Ricardo-Stuckert/ Fotos Públicas

Minas Gerais é o estado com o maior número de barragens no país, as quais são portadoras da ambiguidade própria do desenvolvimento: o pêndulo benefícios-riscos. As duas tragédias mais recentes revelam que o pêndulo tem sido excessivamente deslocado para o extremo dos discutíveis “benefícios”, favorecendo interesses particularistas, equilíbrio do caixa público, financiamento de campanhas eleitorais ou a corrupção em seu estado mais bruto. E os riscos? Estes ficam subsumidos à ideia de que tudo justifica os propalados benefícios.

O crime de Fundão decorreu dessa lógica. E o ainda mais dramático crime de Feijão também, e de forma mais imperdoável.

Barragens rompem pela ação de fatores físicos. Mas esses fatores, que são mobilizados pela engenharia para garantir sua estabilidade, jogam em sentido oposto quando as estruturas são vítimas da negligência, da omissão e da irresponsabilidade dos que têm poder de decisão.

Os relatores das Nações Unidas para os direitos humanos apresentaram várias advertências ao governo brasileiro e às empresas envolvidas desde o rompimento de Fundão em 2015, reiterando que os direitos humanos das vítimas estavam sendo negligenciados. Fundão desvenda que o tempo é aliado dos violadores de direitos humanos e que mecanismos preventivos disponíveis – classificação de riscos, licenciamento ambiental, fiscalização – têm sido abstrações sem efetividade. Com a inaceitável tragédia em Brumadinho, vê-se que as lições não foram aprendidas e a lógica perversa permanece.

O momento atual é grave e os esforços imediatos requeridos são de identificação das vítimas, apoio a seus familiares e prevenção de novos efeitos. Mas também é tempo de exigir que autoridades tratem esta tragédia a partir do marco dos direitos humanos. De dizer à Vale e demais mineradoras que sua prioridade agora é uma séria avaliação dos riscos de seus empreendimentos: lucros já foram extraídos excessivamente e têm gerado crimes. De exigir uma moratória no licenciamento de barragens, até que seus critérios sejam revistos…
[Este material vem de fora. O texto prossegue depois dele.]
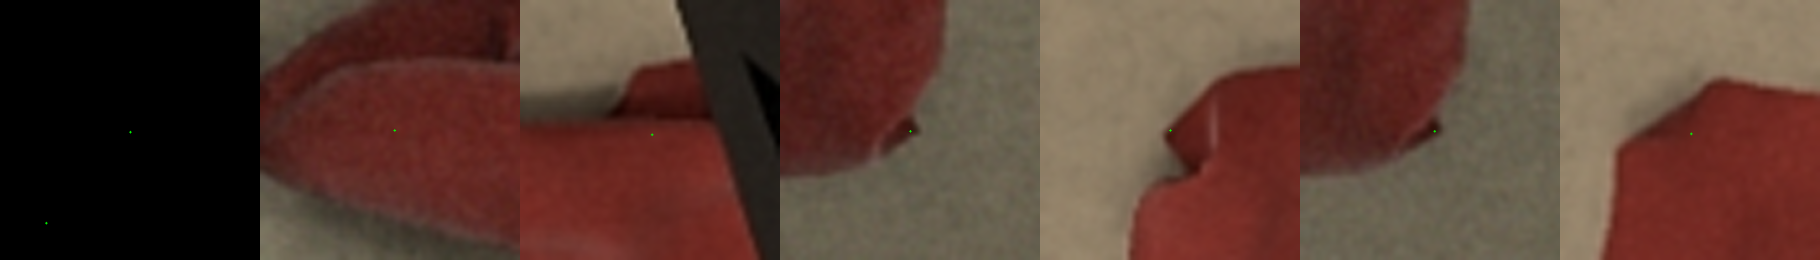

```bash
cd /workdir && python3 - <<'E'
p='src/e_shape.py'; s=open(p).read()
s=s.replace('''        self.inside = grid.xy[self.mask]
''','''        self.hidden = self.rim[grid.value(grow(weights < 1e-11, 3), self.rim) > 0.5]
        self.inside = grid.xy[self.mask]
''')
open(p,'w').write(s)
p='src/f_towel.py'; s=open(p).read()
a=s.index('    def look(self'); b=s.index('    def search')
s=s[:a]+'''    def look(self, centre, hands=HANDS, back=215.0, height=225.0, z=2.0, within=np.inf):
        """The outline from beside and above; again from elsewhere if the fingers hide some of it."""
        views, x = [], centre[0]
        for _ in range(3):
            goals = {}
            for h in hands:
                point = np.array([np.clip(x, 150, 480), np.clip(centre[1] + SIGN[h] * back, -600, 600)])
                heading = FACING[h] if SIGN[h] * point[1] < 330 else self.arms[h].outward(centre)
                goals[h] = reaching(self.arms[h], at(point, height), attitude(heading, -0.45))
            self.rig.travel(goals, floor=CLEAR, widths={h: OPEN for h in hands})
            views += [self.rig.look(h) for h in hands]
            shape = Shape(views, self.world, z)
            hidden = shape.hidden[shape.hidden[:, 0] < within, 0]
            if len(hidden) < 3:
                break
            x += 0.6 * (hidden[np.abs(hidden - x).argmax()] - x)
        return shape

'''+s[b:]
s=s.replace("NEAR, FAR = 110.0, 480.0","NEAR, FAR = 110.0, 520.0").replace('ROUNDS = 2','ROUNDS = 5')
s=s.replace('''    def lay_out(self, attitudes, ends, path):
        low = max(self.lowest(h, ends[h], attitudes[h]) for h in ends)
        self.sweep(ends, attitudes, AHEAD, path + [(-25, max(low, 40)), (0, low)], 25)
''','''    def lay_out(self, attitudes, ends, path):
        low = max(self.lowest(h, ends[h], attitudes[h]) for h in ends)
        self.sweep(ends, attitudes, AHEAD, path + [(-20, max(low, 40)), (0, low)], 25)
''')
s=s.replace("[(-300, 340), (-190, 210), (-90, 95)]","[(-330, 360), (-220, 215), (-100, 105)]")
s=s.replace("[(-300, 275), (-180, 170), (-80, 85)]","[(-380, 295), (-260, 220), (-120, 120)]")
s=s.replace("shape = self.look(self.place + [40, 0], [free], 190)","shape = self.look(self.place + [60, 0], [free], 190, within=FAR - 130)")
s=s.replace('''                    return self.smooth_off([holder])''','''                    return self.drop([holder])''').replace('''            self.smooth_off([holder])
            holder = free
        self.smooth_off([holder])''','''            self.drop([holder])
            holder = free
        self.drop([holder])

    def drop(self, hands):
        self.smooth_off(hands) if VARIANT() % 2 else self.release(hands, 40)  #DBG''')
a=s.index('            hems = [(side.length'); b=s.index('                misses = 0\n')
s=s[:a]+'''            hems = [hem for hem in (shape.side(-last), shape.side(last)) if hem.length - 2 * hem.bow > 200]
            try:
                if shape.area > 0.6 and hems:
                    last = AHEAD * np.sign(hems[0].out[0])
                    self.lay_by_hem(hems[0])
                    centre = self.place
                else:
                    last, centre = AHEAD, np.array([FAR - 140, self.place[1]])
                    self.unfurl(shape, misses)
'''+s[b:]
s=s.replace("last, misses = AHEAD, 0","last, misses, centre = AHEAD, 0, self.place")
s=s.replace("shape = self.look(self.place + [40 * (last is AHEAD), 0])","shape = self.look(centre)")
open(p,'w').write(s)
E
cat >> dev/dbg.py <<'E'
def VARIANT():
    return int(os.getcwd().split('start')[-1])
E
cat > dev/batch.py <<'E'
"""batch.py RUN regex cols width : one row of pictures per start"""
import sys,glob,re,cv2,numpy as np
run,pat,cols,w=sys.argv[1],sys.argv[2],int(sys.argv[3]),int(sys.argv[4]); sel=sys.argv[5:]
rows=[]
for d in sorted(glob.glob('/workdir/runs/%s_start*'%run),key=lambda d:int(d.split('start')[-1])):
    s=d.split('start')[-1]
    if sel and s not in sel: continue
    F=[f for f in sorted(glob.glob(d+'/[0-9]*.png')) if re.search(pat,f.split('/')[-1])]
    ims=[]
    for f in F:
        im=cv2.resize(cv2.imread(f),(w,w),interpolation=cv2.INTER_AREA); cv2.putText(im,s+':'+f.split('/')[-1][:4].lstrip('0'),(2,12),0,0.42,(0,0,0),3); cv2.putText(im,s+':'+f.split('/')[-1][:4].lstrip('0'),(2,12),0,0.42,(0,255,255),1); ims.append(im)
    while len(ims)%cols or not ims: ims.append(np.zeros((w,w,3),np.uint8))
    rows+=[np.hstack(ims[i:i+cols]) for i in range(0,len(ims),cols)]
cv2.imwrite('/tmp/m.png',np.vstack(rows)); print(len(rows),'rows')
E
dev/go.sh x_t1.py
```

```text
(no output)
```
Aos governos Bolsonaro e Zema cabem condoídas desculpas, por terem cogitado relaxar a política ambiental, visando “agilizar o progresso”… para poucos.

*Léo Heller é pesquisador do Instituto René Rachou (IRR/Fiocruz), associado Abrasco e relator especial das Nações Unidas para os Direitos Humanos à Água e ao Esgotamento Sanitário – Texto originalmente publicado no jornal Estado de Minas (28/01/2019).